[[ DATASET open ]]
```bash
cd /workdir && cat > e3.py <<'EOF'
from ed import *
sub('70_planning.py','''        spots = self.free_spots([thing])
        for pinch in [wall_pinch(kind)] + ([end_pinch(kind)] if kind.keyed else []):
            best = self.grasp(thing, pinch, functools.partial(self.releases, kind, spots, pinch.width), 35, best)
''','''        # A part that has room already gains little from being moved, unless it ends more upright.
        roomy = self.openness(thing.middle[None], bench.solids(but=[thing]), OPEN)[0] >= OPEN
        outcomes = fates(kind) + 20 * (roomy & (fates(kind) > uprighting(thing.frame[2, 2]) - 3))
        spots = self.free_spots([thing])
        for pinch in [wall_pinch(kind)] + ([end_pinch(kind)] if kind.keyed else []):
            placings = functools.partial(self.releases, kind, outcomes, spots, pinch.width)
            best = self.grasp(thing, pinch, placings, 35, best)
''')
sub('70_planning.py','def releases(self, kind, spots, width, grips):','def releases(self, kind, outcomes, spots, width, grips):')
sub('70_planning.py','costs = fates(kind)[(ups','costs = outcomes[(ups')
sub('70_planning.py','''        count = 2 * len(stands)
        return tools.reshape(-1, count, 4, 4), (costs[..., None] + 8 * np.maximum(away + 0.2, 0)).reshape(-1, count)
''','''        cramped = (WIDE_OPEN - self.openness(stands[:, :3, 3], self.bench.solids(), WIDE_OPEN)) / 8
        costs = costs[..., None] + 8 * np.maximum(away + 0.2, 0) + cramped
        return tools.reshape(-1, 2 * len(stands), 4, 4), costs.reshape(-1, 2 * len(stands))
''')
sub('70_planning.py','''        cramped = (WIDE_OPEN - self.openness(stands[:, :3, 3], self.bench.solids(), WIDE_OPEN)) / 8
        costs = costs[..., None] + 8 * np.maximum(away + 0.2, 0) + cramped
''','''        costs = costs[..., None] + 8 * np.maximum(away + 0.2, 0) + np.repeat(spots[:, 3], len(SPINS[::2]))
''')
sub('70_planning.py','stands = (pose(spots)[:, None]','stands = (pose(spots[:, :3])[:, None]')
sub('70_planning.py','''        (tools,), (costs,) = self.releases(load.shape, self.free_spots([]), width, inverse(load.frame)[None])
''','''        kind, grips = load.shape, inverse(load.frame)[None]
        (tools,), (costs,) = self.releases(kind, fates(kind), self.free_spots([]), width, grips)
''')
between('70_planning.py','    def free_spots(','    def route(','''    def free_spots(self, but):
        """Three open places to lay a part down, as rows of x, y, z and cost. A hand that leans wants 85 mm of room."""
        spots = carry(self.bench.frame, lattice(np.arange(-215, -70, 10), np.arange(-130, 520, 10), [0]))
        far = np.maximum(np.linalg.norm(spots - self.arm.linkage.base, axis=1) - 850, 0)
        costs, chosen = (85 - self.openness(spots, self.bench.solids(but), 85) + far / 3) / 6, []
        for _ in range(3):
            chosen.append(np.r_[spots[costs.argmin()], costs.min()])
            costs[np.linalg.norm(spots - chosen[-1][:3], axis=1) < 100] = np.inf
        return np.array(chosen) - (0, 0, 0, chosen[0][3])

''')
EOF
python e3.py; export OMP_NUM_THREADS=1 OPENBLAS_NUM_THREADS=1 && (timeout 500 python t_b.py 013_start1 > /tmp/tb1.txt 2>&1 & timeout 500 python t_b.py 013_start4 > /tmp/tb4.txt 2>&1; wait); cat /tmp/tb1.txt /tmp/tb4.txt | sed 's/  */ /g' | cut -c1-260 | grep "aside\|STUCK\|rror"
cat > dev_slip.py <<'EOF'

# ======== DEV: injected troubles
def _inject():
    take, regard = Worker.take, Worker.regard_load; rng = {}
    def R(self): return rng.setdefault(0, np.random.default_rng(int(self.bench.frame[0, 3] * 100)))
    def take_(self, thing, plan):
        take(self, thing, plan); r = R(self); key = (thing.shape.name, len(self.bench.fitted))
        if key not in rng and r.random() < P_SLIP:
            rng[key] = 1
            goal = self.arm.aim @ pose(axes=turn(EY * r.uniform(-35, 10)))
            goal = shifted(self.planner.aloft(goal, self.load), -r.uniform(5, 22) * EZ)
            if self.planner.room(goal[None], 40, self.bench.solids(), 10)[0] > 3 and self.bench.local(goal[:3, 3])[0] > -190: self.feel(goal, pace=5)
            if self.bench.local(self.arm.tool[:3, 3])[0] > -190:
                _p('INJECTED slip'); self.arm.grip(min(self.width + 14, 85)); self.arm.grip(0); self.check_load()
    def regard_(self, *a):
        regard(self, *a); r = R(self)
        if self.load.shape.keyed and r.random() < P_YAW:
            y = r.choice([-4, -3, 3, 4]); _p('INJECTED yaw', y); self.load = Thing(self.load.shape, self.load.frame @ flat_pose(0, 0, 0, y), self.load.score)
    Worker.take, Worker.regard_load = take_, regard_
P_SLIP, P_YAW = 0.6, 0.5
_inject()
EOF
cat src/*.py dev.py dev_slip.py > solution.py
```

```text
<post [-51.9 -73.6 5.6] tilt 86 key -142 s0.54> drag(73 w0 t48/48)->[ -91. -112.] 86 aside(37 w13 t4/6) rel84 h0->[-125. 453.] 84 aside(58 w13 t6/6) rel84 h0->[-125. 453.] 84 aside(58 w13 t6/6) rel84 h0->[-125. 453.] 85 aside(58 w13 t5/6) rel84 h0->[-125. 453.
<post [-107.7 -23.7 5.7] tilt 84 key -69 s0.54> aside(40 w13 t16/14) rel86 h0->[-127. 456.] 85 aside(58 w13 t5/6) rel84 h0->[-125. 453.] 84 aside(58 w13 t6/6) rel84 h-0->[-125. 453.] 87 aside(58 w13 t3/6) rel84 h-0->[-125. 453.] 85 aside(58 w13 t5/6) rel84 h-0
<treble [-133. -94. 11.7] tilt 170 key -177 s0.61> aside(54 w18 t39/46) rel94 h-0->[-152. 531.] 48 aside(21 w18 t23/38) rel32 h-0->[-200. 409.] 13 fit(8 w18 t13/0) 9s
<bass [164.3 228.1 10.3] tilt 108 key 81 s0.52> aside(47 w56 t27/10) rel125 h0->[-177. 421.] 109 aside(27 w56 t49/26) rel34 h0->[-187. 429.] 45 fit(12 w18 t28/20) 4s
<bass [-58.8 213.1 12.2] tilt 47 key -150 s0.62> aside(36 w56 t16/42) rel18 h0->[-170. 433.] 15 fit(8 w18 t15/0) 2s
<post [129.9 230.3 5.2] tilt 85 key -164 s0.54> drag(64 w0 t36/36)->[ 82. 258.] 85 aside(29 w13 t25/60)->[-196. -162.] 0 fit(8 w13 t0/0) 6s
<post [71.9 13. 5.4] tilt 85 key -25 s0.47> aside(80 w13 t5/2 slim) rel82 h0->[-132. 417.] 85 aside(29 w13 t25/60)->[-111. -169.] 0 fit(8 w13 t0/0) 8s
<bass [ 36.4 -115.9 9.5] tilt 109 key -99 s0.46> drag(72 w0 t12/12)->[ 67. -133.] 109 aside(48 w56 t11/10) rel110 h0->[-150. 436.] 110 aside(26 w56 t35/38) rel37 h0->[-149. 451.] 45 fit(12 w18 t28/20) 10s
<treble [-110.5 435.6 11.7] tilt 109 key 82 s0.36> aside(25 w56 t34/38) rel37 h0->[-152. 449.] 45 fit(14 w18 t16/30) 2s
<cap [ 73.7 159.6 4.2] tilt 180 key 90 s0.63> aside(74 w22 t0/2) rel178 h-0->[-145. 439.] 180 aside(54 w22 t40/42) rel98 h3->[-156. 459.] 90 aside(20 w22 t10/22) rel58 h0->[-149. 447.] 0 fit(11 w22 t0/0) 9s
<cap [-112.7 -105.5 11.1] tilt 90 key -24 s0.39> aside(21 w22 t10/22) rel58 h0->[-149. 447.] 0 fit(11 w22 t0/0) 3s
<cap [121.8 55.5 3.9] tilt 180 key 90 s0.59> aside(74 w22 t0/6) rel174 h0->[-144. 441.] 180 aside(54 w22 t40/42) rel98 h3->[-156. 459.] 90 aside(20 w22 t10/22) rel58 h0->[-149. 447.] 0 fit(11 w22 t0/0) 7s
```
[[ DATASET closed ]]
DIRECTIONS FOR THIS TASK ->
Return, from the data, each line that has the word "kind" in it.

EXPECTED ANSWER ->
        for pinch in [wall_pinch(kind)] + ([end_pinch(kind)] if kind.keyed else []):
            best = self.grasp(thing, pinch, functools.partial(self.releases, kind, spots, pinch.width), 35, best)
        outcomes = fates(kind) + 20 * (roomy & (fates(kind) > uprighting(thing.frame[2, 2]) - 3))
        for pinch in [wall_pinch(kind)] + ([end_pinch(kind)] if kind.keyed else []):
            placings = functools.partial(self.releases, kind, outcomes, spots, pinch.width)
sub('70_planning.py','def releases(self, kind, spots, width, grips):','def releases(self, kind, outcomes, spots, width, grips):')
sub('70_planning.py','costs = fates(kind)[(ups','costs = outcomes[(ups')
''','''        kind, grips = load.shape, inverse(load.frame)[None]
        (tools,), (costs,) = self.releases(kind, fates(kind), self.free_spots([]), width, grips)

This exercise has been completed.